The voices of Tax Policy Center's researchers and staff
In his 2005 State of the State address, California Governor Arnold Schwarzenegger sounded like he was being chased by the new Terminator T1000:
It is on automatic pilot. It is accountable to no one. Where will it all stop? How will it stop unless we stop it?
He was not talking about a threatening cyborg but rather a school funding formula added to the California constitution by ballot initiative (Proposition 98) backed by teachers and other public school advocates.
Governors and lawmakers have long decried constitutional and statutory formulas, federal grant requirements, and court rulings that limit how they can spend money. But how much of a state’s spending is actually out of current governors’ and legislators’ control? How much have past budget decisions limited states’ “fiscal democracy”?
Focusing on six states (California, Florida, Illinois, New York, Texas, and Virginia), we estimated that anywhere from 25 to 90 percent of budgets may be predetermined. For example, at the high end of our estimates, 86 percent of California’s spending was potentially restricted in 2015. At the low end, only 40 percent of California spending was restricted in that year.

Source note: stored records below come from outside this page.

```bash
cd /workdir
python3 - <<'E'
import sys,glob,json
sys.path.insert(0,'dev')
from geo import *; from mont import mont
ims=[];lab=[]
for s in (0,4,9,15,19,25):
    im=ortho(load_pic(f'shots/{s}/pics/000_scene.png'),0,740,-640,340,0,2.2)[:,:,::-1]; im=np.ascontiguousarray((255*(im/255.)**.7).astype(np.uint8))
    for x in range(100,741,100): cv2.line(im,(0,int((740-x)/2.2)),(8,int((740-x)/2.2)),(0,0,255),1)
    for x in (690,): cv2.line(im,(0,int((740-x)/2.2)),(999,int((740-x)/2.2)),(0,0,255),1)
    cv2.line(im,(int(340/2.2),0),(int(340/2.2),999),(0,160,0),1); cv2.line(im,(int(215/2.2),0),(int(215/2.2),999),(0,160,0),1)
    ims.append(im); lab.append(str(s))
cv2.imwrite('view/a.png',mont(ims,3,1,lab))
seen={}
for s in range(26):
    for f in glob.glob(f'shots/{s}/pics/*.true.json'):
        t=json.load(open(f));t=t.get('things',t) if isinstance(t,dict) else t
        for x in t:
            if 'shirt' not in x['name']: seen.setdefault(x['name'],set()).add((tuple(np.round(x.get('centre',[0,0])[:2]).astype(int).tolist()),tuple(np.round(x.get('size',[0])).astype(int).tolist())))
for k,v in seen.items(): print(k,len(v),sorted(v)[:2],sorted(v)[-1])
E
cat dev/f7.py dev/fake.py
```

Why the big range? Because spending constraints fall along a continuum of flexibility, and there is no consistent definition of mandatory spending across states. The federal government explicitly defines “tax expenditures” and “mandatory spending” in law and reinforces these concepts through the annual budget process. But most states do not rigorously or transparently assess the long-term cost of those tax breaks and spending programs that are either fixed in size or grow automatically without policy changes.
All states treat debt service and Medicaid as required spending. But many are more flexible when it comes to how they treat spending subject to federal rules, state revenue earmarks, or court decisions. Still other spending may be tied to changes in caseloads and costs. For example, state contributions to public employee pension plans and the portion of K-12 education funding determined by a fixed formula may be considered restricted. But it depends on an individual state’s constitution and any court decisions that apply.
Then there’s politics. A consistent theme in our interviews with state budget officials was “everything is flexible, especially in a crisis.” But even if the law technically allows it, elected officials may be reluctant to take the heat for changing the rules, reducing built-in program growth, or raising taxes. For example, few elected officials want to be seen as cutting K-12 education, although failing to budget for forecasted enrollment and cost increases happens all the time.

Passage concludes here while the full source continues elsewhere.